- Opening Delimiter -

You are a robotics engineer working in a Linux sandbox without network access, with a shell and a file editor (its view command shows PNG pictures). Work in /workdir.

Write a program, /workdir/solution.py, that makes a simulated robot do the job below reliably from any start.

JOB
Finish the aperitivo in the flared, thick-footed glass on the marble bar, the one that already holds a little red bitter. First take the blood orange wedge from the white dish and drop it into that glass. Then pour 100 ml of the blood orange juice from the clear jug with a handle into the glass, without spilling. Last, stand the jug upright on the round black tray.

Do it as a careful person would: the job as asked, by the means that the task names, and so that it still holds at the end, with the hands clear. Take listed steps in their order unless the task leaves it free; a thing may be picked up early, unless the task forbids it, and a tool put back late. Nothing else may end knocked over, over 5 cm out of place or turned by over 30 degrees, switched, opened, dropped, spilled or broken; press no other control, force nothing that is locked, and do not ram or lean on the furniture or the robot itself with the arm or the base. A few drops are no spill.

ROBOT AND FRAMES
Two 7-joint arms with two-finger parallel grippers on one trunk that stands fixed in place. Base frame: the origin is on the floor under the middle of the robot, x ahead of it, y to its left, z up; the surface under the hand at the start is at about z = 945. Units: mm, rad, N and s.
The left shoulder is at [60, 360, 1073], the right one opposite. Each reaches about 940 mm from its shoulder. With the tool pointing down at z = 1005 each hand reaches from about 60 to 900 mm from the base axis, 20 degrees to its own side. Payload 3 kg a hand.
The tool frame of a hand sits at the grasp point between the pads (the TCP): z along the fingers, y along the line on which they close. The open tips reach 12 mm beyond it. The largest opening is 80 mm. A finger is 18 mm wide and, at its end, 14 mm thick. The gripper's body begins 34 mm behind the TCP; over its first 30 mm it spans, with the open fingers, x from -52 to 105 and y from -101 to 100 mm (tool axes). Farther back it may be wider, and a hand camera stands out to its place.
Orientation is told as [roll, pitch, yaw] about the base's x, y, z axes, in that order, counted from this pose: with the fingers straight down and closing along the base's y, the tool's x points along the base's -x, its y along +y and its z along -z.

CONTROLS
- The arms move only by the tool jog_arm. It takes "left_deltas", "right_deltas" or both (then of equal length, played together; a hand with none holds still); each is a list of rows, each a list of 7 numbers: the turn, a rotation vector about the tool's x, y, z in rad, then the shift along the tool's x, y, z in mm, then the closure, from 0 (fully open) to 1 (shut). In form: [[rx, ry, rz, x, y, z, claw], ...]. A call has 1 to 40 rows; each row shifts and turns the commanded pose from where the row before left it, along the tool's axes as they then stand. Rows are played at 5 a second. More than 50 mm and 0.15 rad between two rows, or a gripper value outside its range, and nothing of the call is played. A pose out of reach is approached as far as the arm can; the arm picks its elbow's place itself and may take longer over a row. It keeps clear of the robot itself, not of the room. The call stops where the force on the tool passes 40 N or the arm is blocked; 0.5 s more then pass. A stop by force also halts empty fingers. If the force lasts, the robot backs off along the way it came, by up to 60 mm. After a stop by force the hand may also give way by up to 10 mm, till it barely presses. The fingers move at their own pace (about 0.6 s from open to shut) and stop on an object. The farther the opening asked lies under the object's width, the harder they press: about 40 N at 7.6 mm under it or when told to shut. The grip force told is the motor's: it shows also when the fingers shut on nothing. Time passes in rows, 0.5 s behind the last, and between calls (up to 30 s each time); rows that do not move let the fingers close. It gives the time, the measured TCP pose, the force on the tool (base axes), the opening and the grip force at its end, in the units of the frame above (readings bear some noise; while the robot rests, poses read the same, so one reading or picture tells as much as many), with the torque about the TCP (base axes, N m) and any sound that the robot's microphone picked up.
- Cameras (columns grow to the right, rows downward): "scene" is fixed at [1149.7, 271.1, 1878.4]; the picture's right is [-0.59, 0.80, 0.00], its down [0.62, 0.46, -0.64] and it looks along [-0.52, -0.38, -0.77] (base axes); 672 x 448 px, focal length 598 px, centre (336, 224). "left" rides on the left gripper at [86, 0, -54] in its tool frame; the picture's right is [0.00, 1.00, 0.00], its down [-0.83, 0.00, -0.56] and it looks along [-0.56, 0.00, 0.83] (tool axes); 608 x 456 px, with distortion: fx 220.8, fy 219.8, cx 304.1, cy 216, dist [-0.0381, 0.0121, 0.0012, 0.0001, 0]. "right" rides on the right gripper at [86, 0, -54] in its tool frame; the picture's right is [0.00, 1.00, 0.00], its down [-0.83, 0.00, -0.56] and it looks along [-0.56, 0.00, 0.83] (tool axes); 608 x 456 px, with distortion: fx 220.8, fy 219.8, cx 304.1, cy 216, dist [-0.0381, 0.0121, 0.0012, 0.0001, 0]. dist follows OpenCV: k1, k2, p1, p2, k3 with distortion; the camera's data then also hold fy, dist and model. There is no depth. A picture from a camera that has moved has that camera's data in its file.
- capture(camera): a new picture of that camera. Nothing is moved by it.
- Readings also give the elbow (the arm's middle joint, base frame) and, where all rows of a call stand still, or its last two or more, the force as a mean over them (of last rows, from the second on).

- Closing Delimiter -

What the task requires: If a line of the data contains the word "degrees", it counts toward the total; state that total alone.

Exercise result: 2